Pancreatic Tumor Biopsy
Your physical exam, blood or lab tests, and imaging studies may suggest you have pancreatic cancer. If so, we may do a biopsy to confirm the diagnosis.
A biopsy is a procedure to take a tissue sample from the pancreas. Most biopsies are done during an endoscopic ultrasound (EUS) or endoscopic retrograde cholangiopancreatography (ERCP).
Your doctor may recommend another test to get samples. They put a thin needle into the abdomen. They remove a small amount of tissue and fluid from the pancreas, or from wherever the cancer has spread. You will have anesthesia (medication to make you sleep) before this procedure.
MSK’s pancreatic biopsy process and what to expect
A doctor called a pathologist will examine the tissue sample under a microscope. They will tell the type of tumor and whether it’s benign (not cancer) or malignant (cancer).
Each type of tumor does not respond the same way to a treatment. When we know the tumor type, we can target it with the treatments that work best on that type.
MSK pathologists are experts in diagnosing pancreatic cancer. Because of their expertise, they’re often asked to review biopsy tissue from labs other than MSK.
MSK uses very precise imaging methods to guide biopsy procedures. This lets us examine cysts and tumors in areas of the body that were impossible to reach safely before.
Pancreatic cancer and tumor genetic testing
It’s important to get information about the genetic changes (mutations or variants) in the pancreatic tumor. Tumor genetic profiling tests show whether cancer is caused by genetic changes. We can choose drugs that target the molecular changes in a tumor. The first step is to learn which gene mutations the tumor has.
MSK offers next-generation DNA sequencing tests:
- MSK-IMPACT® looks for mutations in tumor cells that are linked to cancer. This information helps us choose the right treatment. MSK-IMPACT® also does germline testing for inherited cancers.
- MSK-ACCESS® looks for tumor mutations through a blood test. MSK-ACCESS® is often used when it’s hard to do a tumor biopsy or if waiting for a biopsy delays treatment.
MSK created a genetic test MSK-IMPACT®. This next-generation DNA sequencing test looks for mutations in tumor cells. We use this genomic profiling for pancreatic cancer.
This test can find mutations and other important changes in the genes that are found in both rare and common cancers. Using just a small tissue sample, this advanced sequencing test looks for genetic changes in 505 genes. These changes could be causing the cancer cells to grow.
Liquid biopsy for pancreatic cancer
MSK developed a liquid biopsy test called MSK-ACCESS®. Most liquid biopsies look for only a few mutations linked to 1 type of cancer. MSK-ACCESS® is very different because it can be used for any kind of advanced cancer.
When cancer cells die, they break apart and release their DNA into the blood. This is called cell-free (cf) tumor DNA. Using a blood sample, the liquid biopsy test looks for this DNA to find common cancer mutations.

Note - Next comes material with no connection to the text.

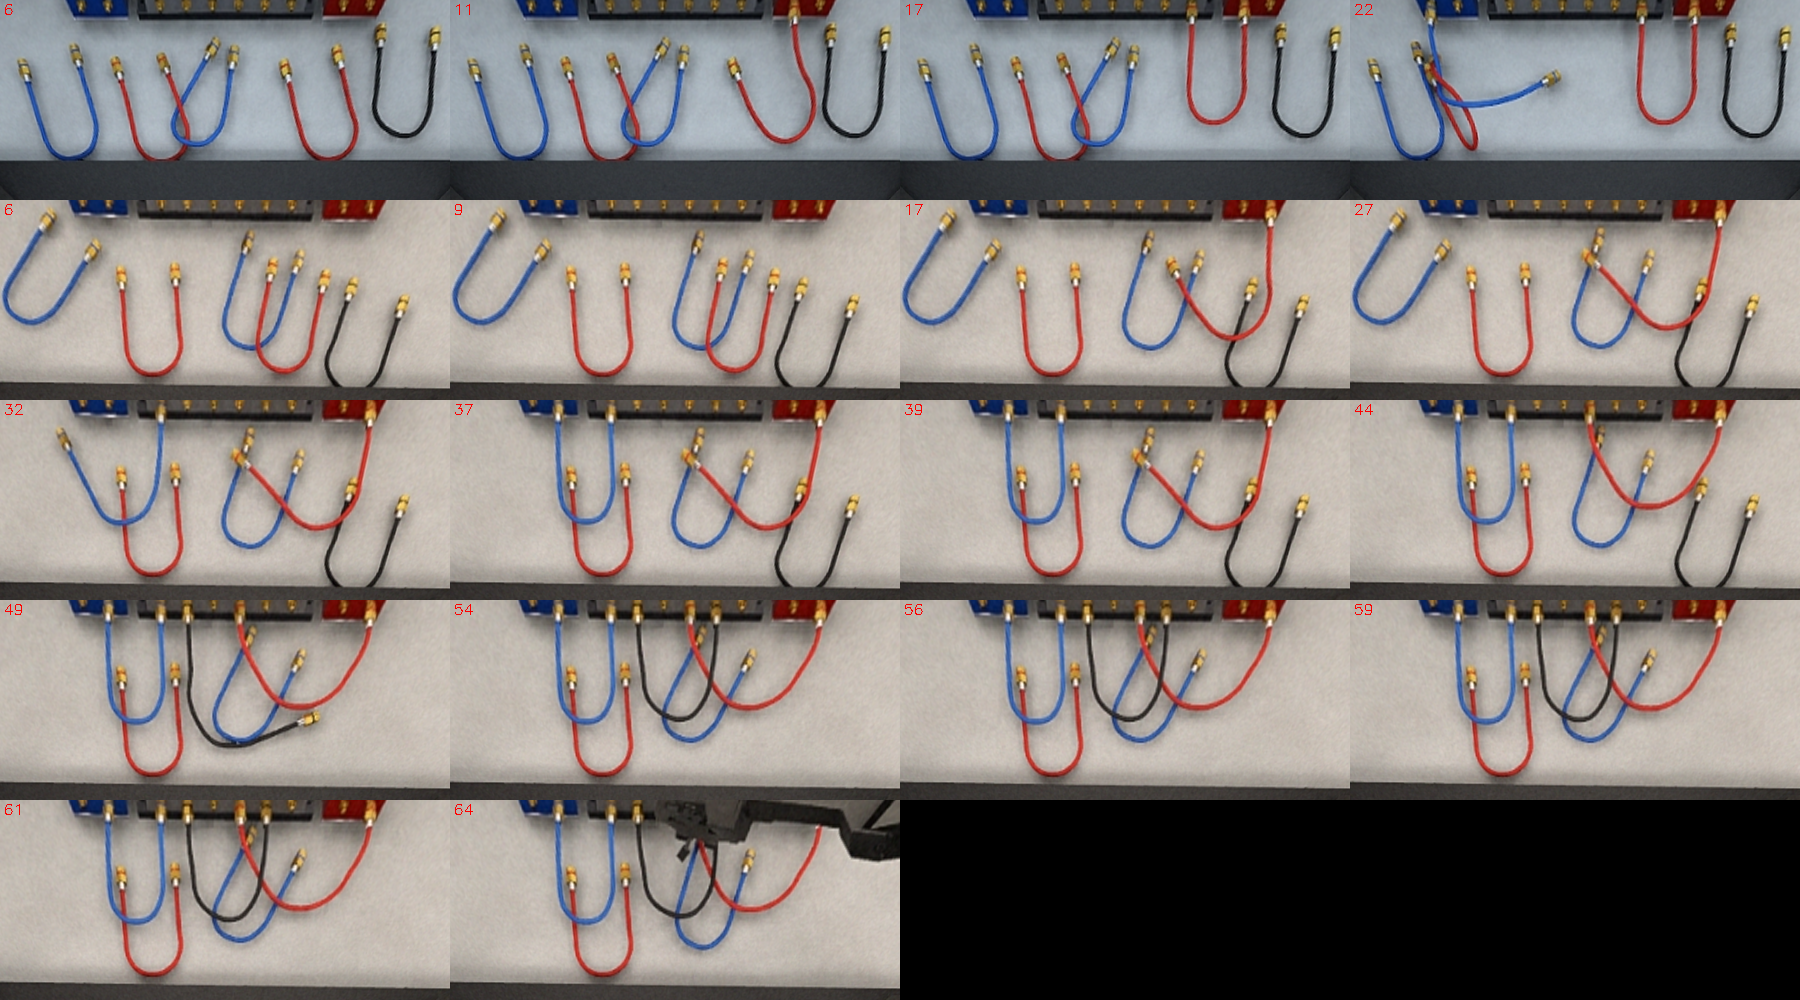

It can find small amounts of cell-free (cf) tumor DNA in the blood. It looks for mutations in 129 genes that are known to cause cancer.
Liquid biopsies are one of the methods used to support targeted therapy.
Germline testing for inherited (genetic) cancers
Next-generation sequencing tests offered at most other hospitals only test tissue from your tumor. MSK-IMPACT® goes an extra step. It also analyzes some of your normal tissue, usually through a blood sample.
There’s a reason that MSK studies this normal tissue, too. We can tell whether you were born with the mutations, or if the mutations happened during your lifetime.
Somatic mutations happen during your lifetime and are present in the tumor but not in normal cells.
Mutations in the genes you were born with (inherited) are called germline mutations. These inherited mutations are more likely to respond to certain treatments.